Menurut Revina, Dedy memberikan tiket gratis kepada sejumlah wanita yang
menjadi pengikutnya di Instagram untuk mengikuti seminar atau pelatihannya.
b. Pelaku memberikan nomor kepada korban dan menyuruh korban untuk
mengirimkan hasil foto selfie bersama pelaku.
Lanjutnya "Setelah ikut gratis, Deddy selalu kasih nomor handphone dia, terus
boleh selfie, lalu selfie-nya itu dikirim ke dia. Setelah kirim ke nomor pribadi,
Dedy tanya lagi mau konseling lagi nggak, mau training private  nggak," Banyak
perempuan yang berswafoto sama dia setelah pelatihan. Saya merasa aneh melihat
itu. Kenapa pasien harus swafoto sama terapis, bukankah identitas kita seharusnya
ditutupi? Saya tidak mau ikut pelatihan yang dihadiri banyak orang begitu, apalagi
sampai swafoto segala dan diposting di Instagram.
c.
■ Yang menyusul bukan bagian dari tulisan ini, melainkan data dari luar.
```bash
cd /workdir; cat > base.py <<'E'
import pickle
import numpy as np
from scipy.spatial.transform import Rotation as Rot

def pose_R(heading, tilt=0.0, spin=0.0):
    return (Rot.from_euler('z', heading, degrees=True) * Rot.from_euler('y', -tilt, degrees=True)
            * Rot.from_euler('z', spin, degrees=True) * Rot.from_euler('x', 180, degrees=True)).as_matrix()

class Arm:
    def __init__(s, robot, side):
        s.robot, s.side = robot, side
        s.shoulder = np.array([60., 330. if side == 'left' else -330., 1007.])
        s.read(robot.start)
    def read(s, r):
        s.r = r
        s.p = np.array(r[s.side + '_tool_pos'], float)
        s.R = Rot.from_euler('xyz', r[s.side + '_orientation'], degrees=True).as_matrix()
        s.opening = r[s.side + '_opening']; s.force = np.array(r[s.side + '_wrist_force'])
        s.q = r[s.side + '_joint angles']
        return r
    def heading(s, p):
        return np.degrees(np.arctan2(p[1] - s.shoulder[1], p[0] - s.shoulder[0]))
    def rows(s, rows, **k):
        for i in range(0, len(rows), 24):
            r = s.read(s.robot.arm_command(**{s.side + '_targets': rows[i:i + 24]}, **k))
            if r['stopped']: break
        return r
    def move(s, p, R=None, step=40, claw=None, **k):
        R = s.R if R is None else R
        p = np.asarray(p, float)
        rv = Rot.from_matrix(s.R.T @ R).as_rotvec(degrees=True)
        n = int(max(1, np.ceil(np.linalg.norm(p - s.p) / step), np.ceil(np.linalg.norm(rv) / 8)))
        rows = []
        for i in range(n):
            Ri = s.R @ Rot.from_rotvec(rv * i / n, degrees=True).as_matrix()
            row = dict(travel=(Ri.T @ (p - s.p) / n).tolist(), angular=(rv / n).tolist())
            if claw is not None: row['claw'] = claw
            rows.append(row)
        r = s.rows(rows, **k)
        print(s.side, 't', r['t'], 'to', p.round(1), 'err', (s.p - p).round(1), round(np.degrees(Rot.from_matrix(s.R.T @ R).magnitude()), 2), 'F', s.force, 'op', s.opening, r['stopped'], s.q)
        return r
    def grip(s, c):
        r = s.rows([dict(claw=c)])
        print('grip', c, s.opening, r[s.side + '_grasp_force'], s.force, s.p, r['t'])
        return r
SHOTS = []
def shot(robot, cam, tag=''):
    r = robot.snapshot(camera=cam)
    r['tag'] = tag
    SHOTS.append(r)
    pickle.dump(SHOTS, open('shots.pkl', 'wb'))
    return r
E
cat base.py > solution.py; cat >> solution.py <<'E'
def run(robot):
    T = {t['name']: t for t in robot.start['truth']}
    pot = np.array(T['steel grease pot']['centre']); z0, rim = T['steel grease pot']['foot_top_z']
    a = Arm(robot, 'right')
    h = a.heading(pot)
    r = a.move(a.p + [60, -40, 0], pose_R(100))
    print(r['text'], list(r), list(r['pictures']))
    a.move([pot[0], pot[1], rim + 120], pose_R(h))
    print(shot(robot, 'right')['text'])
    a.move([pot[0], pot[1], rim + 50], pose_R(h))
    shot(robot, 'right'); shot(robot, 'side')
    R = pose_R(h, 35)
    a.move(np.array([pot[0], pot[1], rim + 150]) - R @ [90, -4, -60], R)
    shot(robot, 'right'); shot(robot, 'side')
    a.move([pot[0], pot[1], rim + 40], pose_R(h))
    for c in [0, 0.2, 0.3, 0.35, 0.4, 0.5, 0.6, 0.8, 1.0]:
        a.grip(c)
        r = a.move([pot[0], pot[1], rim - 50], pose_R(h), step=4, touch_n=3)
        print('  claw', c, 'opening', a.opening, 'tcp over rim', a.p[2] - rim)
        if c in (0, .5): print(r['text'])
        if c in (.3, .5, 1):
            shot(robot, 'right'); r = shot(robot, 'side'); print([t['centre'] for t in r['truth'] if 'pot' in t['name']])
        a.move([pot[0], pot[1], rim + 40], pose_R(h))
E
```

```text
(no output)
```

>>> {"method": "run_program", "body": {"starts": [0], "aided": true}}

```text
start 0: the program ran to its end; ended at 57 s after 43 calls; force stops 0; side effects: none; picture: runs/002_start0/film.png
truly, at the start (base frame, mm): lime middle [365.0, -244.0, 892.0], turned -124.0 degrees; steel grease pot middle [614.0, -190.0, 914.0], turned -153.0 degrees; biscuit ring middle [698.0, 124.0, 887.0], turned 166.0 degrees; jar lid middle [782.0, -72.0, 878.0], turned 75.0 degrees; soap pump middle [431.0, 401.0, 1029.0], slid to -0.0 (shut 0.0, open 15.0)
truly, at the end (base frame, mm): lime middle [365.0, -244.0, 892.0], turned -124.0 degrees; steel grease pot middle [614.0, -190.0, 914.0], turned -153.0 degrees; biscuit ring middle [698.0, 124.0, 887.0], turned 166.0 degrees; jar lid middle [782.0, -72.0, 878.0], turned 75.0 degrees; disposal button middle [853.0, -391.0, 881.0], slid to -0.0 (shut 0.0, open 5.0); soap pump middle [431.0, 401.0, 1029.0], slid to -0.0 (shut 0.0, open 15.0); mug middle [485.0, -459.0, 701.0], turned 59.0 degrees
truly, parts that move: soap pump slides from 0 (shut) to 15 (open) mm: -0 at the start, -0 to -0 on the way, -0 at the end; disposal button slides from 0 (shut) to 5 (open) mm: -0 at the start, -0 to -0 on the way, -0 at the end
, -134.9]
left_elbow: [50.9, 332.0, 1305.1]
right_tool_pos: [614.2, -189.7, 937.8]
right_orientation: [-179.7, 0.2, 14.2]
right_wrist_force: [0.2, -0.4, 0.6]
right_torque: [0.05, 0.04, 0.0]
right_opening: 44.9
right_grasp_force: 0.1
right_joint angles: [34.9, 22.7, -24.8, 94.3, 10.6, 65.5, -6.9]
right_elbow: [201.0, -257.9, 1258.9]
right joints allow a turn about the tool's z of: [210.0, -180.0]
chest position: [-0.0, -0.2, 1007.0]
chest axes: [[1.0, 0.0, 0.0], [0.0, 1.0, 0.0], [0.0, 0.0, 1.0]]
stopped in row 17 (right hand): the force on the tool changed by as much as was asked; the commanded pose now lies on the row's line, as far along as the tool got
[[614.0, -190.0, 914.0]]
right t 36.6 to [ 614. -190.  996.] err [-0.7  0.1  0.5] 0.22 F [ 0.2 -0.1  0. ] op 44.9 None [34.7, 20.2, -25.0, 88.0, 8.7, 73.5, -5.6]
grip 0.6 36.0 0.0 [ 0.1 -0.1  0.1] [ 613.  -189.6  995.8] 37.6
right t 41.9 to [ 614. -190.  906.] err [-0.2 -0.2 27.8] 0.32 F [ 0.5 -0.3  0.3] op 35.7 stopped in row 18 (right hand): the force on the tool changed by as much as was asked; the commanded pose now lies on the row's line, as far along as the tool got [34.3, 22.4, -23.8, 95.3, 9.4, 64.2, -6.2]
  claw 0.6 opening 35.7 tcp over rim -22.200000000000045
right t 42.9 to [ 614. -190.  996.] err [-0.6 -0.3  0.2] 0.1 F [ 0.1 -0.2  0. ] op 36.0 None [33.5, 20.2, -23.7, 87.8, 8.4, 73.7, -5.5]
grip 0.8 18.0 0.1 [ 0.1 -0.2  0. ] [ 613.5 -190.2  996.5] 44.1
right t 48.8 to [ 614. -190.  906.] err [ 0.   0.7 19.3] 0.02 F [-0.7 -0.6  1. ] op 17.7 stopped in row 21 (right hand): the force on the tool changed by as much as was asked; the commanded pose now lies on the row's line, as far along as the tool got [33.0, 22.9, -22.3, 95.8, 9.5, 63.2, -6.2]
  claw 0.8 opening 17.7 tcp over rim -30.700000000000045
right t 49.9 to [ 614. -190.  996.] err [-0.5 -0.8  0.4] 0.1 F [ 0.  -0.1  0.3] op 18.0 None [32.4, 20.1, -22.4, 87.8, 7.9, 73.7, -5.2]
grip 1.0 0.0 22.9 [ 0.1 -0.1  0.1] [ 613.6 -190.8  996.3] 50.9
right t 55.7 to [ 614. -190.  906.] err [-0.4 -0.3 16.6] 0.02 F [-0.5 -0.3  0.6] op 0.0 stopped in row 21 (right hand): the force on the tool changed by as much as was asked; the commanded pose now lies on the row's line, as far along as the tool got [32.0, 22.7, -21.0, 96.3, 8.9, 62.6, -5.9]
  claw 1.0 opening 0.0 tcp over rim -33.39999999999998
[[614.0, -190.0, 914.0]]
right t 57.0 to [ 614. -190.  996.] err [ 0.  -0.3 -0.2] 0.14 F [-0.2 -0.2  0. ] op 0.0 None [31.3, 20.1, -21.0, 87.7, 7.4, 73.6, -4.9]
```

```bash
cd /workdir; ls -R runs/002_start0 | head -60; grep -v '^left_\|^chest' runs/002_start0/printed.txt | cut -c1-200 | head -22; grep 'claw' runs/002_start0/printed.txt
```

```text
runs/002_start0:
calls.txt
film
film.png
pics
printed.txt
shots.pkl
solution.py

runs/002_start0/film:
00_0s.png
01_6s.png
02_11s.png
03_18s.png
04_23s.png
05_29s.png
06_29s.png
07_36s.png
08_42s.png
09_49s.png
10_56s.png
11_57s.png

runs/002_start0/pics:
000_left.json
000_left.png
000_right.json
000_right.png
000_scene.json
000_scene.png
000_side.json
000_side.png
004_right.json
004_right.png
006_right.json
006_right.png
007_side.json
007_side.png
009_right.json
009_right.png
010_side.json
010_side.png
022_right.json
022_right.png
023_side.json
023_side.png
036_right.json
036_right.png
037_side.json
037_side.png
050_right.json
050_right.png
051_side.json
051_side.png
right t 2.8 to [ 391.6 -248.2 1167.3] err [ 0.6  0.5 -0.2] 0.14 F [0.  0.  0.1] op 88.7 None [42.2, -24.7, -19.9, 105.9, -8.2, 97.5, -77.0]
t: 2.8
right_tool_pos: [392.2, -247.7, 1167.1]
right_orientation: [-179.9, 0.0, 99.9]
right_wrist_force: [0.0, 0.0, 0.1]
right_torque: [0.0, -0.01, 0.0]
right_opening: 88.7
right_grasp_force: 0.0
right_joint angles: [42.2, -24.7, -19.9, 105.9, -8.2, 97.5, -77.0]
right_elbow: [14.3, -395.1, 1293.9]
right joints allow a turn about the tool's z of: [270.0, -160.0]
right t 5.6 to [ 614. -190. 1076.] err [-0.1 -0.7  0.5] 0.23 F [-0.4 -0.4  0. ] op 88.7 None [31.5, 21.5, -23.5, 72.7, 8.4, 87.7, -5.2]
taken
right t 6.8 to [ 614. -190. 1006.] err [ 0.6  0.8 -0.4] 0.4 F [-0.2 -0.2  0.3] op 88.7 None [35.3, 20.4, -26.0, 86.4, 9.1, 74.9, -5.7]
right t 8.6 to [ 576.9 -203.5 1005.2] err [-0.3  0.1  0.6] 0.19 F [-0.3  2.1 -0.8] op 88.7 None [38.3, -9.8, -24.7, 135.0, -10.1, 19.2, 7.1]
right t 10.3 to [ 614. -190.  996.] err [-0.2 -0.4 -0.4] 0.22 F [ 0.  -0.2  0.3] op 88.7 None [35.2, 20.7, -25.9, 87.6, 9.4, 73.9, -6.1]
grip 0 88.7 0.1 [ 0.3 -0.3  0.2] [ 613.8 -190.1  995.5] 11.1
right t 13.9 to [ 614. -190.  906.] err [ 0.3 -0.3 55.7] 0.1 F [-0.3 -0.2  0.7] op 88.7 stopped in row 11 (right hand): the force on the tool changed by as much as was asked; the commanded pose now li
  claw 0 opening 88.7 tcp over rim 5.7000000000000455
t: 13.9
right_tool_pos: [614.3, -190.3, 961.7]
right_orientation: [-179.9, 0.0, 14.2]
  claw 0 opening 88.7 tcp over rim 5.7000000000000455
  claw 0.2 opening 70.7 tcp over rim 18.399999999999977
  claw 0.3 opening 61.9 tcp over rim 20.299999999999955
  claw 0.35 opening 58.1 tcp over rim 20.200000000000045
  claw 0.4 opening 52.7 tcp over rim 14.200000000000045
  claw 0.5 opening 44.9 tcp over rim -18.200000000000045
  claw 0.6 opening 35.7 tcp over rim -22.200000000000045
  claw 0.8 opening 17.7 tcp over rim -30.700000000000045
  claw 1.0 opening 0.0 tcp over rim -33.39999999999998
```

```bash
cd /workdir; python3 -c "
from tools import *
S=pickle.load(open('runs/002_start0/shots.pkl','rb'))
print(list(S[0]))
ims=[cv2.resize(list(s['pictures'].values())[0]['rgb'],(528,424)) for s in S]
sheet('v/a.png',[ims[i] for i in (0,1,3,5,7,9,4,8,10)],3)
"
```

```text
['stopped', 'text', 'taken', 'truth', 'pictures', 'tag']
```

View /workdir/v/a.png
Pelaku bukan diajak ke tempat praktik melainkan di Kafe lanjutnya ke Hotel
dengan memesan kamar hotel atas nama korban
Awalnya pasien akan diajak bertemu di kafe, bukan tempat praktik, lalu
pada pertemuan selanjutanya, pasien akan diajak "ngamar" karena alasan
depresi atau masalah pasien sudah sangat berbahaya.
(https://parenting.orami.co.id/magazine/5-fakta-seputar-dedy-susanto). Inti dari
percakapan itu, Dedi meminta agar sang pasien memesan kamar hotel untuk
melakukan terapi. Tapi anehnya, Dedy meminta agar si pasien memesan kamar atas
namanya bukan nama Dedy. Dengan dalih, takut ketahuan pihak penyelenggara
yang mengundangnya sebagai pembicara di hotel tersebut kalau ia sampai memesan
dua kamar atas nama dirinya. (https://herstory.co.id/read646/perang-selebgram-
revina-vt-dengan-psikolog-dedy-susanto-dokter-predator-yang-sering-ngajak-
ngamar-pasiennya).
d. Selama terapi korban tiba-tiba dilecehkan dengan meraba-raba area sensitive
atau terlarang.
Setelah berhasil membujuk korbannya datang, Dedi melakukan sesi terapi.
"Diterapi memang, tapi setelah 5-10 menit sampai (pasien) menangis-nangis, terus
mulai dicium keningnya, apalah dan segala macam, dan akhirnya
mulai digituin lah... dimanipulasi sih," beber Revina lagi.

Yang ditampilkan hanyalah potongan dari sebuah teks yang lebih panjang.